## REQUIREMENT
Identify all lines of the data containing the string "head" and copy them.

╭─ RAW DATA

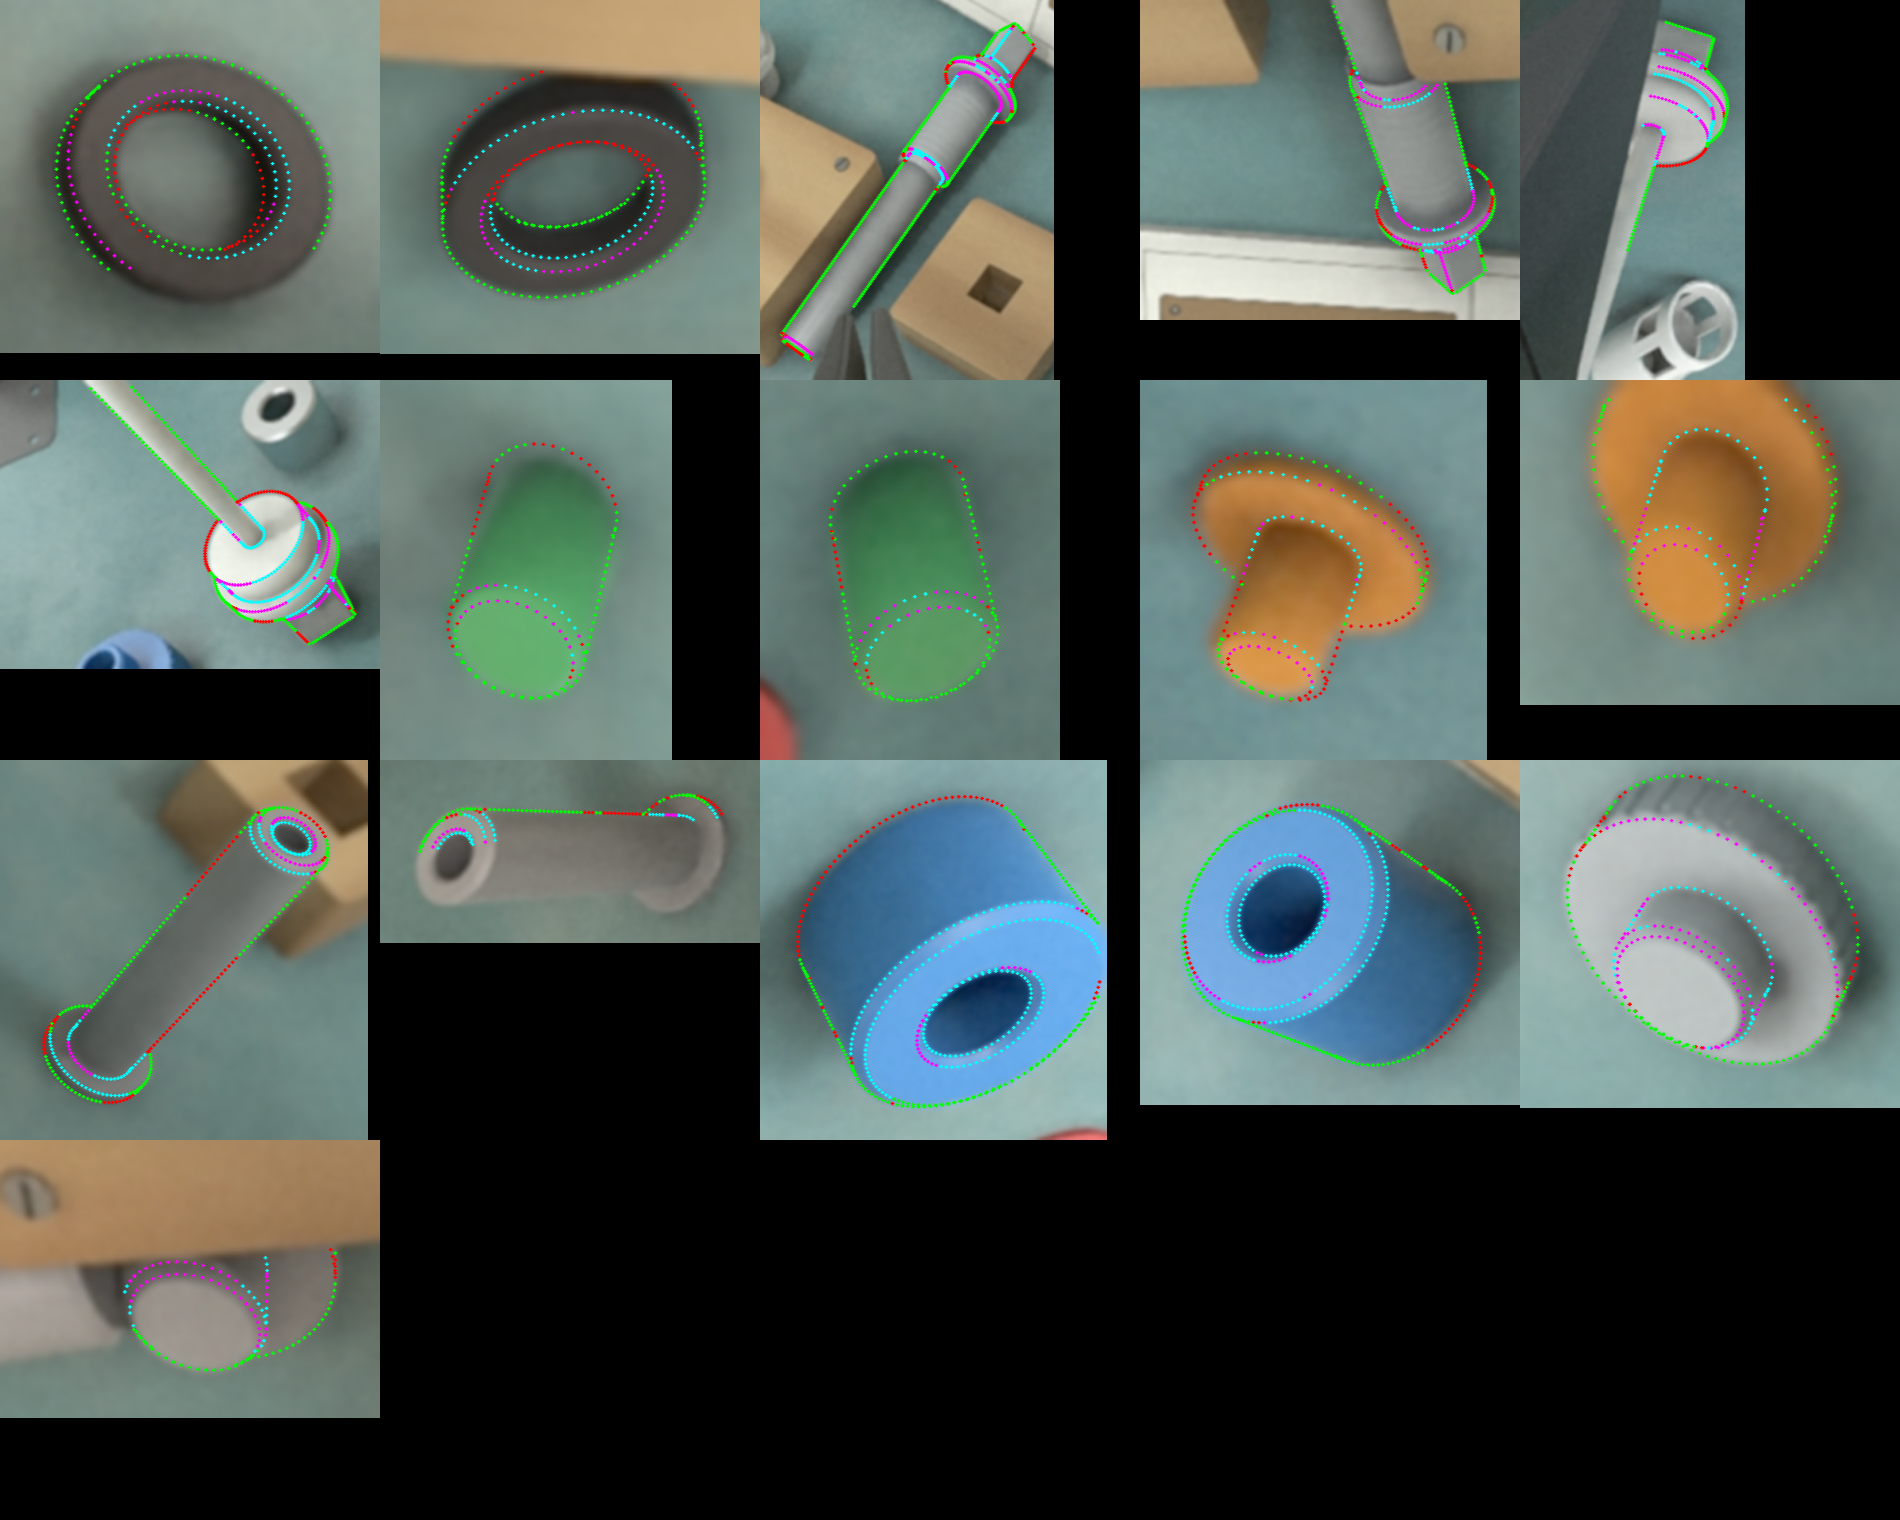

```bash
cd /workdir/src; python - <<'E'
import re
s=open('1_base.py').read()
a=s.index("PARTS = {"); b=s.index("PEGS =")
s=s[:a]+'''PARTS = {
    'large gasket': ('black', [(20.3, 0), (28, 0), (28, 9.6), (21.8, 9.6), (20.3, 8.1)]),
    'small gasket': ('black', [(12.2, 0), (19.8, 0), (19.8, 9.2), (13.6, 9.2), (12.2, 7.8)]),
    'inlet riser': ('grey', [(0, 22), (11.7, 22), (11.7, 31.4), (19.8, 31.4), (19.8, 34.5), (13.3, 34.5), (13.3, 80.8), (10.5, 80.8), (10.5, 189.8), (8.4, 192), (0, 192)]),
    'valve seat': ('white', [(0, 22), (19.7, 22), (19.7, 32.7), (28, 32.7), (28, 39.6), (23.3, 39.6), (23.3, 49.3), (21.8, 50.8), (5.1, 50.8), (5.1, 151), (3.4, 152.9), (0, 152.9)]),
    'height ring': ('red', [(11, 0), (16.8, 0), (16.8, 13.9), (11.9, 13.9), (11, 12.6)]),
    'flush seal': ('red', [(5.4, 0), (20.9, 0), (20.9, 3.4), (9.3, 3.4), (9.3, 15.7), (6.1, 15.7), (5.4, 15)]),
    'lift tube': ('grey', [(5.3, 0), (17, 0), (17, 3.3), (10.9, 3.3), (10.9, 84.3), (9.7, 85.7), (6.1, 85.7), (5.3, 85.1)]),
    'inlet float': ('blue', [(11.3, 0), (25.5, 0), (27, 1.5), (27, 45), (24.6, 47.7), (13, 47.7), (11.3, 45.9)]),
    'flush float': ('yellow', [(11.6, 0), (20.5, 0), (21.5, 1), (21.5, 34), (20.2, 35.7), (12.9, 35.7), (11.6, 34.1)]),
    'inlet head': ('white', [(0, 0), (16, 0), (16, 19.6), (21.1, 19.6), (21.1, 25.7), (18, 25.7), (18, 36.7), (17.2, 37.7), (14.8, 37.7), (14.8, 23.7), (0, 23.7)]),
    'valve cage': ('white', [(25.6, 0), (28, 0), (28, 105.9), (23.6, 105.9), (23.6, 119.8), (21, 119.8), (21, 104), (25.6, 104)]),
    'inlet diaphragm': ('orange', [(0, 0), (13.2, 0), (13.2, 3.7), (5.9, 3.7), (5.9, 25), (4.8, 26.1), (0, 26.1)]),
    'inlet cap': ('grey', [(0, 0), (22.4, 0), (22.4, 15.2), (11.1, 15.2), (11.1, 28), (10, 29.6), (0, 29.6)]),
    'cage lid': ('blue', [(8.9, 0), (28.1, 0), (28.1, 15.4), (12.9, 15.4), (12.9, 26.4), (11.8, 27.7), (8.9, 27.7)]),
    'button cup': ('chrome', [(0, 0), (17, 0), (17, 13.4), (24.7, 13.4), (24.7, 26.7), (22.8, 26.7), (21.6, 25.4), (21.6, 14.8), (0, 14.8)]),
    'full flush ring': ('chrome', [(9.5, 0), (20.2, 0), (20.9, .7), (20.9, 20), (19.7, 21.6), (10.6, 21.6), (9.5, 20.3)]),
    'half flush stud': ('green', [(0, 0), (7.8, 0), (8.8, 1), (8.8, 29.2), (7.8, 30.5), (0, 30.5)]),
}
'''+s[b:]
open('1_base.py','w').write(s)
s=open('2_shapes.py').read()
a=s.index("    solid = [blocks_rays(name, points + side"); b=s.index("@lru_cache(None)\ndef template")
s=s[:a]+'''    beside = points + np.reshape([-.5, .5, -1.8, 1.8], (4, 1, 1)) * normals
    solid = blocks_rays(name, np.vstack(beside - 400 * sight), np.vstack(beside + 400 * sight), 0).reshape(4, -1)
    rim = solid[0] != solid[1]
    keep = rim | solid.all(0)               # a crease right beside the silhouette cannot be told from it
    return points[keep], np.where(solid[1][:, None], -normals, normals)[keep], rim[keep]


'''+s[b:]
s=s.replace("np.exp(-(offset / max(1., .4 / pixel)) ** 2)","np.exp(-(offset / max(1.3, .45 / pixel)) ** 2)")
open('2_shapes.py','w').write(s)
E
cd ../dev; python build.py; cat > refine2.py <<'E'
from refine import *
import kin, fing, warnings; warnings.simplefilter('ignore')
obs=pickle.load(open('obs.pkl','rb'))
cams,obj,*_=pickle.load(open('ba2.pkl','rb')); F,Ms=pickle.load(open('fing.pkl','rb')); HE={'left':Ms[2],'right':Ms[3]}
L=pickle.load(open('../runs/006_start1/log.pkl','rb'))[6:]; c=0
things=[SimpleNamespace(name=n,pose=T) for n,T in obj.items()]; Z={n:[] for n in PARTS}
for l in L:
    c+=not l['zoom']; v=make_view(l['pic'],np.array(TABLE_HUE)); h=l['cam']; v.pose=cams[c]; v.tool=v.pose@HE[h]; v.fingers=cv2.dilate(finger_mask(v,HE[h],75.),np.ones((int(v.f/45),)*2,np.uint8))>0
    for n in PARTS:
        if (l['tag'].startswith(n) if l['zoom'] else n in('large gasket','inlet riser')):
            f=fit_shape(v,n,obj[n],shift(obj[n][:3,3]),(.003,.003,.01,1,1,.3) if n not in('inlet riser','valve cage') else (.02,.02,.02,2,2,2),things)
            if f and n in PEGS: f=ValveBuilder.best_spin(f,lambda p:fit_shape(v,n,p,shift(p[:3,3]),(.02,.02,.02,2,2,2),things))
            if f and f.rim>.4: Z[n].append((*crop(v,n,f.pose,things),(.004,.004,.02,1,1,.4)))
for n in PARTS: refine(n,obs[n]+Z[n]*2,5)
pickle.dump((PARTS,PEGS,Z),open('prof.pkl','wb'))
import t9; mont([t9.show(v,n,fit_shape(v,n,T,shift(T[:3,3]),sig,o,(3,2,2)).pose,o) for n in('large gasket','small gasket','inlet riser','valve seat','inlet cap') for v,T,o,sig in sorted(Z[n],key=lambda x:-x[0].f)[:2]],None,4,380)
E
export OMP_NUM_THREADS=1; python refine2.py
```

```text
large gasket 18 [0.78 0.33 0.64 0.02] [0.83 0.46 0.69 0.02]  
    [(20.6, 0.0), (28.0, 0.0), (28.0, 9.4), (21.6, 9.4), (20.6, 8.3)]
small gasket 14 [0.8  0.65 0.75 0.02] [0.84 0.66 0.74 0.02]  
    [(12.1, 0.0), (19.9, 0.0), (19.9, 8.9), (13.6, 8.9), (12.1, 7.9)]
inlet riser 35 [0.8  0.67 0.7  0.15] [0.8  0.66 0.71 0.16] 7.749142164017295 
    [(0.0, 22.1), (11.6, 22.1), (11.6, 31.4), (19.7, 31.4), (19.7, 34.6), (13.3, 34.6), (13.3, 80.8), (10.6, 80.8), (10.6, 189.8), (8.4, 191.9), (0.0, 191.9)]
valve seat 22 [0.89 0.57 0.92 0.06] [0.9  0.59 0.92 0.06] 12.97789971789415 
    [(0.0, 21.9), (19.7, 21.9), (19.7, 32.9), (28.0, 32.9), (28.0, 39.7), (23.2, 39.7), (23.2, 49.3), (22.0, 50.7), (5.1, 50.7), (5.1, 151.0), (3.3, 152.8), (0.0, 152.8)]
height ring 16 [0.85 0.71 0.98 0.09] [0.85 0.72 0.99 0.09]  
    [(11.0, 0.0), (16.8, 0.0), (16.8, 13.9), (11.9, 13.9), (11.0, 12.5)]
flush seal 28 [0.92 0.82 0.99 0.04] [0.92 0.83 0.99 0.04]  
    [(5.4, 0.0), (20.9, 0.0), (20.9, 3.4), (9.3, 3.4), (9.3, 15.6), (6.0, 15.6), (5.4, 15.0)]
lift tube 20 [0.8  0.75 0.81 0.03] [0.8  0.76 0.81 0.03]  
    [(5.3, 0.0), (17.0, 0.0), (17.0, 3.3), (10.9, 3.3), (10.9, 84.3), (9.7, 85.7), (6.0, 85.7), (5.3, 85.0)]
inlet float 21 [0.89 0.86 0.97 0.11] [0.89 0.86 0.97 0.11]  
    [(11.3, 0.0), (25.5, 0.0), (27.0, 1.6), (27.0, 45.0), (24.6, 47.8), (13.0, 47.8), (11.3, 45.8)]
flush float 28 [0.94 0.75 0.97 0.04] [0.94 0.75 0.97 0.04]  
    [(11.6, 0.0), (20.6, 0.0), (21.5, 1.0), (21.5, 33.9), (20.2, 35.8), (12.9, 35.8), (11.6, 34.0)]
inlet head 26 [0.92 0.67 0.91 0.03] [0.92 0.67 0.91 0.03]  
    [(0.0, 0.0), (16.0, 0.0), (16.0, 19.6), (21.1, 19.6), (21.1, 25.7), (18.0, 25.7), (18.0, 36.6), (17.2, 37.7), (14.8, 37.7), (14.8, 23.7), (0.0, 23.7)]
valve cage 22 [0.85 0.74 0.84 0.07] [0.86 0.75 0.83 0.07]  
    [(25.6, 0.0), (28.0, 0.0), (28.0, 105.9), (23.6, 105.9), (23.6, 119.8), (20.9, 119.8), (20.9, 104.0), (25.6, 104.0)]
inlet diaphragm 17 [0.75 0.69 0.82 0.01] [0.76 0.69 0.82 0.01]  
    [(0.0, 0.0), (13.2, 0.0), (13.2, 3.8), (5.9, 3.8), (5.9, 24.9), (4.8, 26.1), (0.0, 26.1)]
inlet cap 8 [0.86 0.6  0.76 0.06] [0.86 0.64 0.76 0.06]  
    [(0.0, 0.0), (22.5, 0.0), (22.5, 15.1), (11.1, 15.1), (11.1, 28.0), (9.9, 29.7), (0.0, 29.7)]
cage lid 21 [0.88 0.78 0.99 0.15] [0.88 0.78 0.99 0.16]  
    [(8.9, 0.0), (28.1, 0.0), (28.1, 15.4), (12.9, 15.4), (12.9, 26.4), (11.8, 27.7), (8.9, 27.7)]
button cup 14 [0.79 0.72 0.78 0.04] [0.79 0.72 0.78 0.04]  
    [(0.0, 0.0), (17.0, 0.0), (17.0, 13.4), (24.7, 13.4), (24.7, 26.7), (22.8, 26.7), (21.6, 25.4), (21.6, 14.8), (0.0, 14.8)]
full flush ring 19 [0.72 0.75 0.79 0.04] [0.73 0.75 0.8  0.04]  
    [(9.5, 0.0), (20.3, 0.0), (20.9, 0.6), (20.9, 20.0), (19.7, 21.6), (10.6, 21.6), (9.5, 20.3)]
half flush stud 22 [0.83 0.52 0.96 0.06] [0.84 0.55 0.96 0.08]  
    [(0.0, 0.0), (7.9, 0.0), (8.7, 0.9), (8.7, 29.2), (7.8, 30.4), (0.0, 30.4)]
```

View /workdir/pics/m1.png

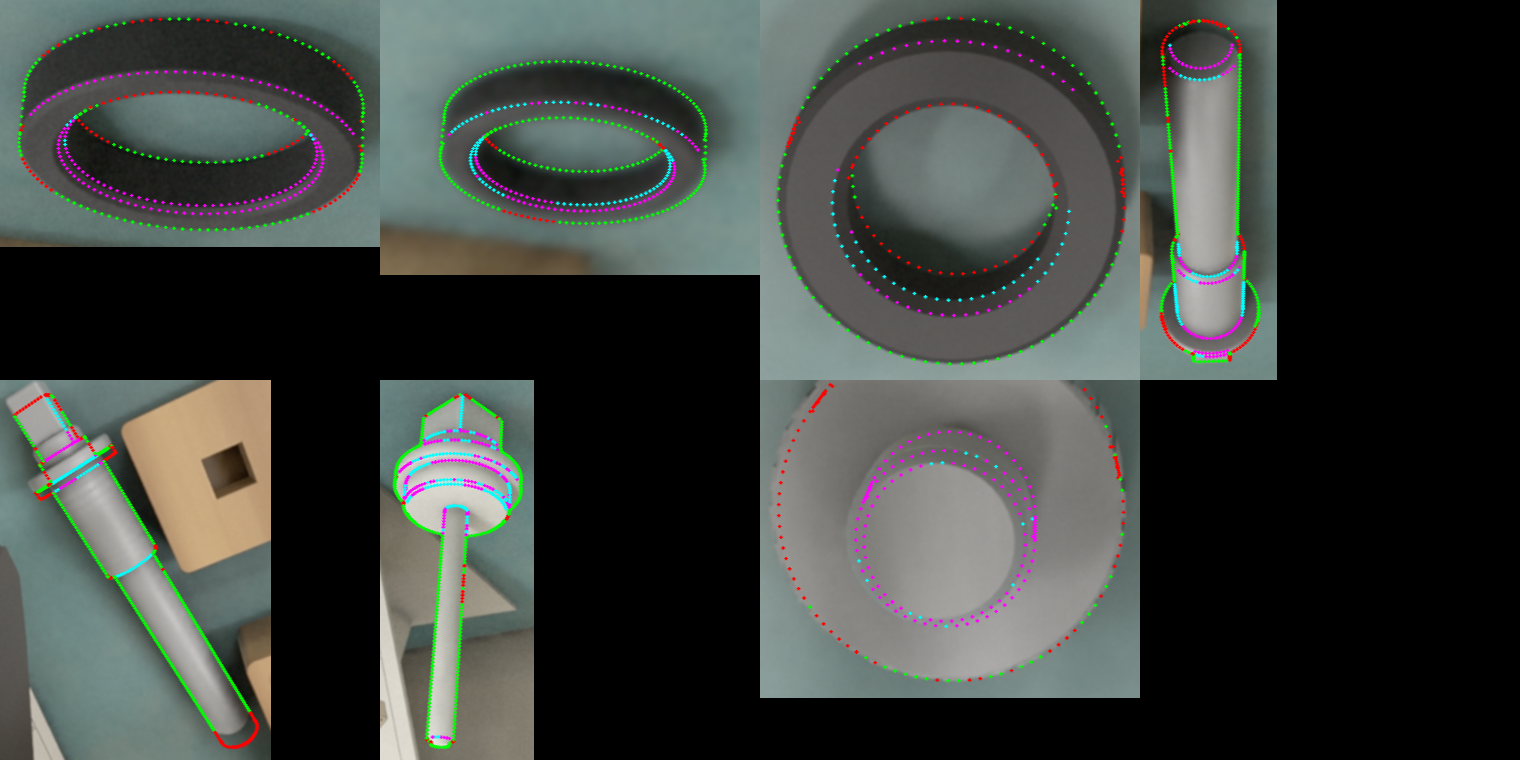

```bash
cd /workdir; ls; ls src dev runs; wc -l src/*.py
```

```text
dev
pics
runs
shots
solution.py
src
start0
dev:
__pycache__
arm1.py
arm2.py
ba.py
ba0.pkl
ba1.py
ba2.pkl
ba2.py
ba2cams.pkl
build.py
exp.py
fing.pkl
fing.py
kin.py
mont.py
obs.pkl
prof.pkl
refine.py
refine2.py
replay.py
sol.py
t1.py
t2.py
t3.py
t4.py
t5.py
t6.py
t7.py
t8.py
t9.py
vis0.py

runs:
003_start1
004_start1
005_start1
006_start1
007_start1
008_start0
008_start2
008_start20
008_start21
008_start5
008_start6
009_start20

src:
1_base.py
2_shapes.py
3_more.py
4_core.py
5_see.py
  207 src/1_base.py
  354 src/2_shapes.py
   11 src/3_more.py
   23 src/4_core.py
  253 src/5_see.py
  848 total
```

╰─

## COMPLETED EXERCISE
    'inlet head': ('white', [(0, 0), (16, 0), (16, 19.6), (21.1, 19.6), (21.1, 25.7), (18, 25.7), (18, 36.7), (17.2, 37.7), (14.8, 37.7), (14.8, 23.7), (0, 23.7)]),
inlet head 26 [0.92 0.67 0.91 0.03] [0.92 0.67 0.91 0.03]  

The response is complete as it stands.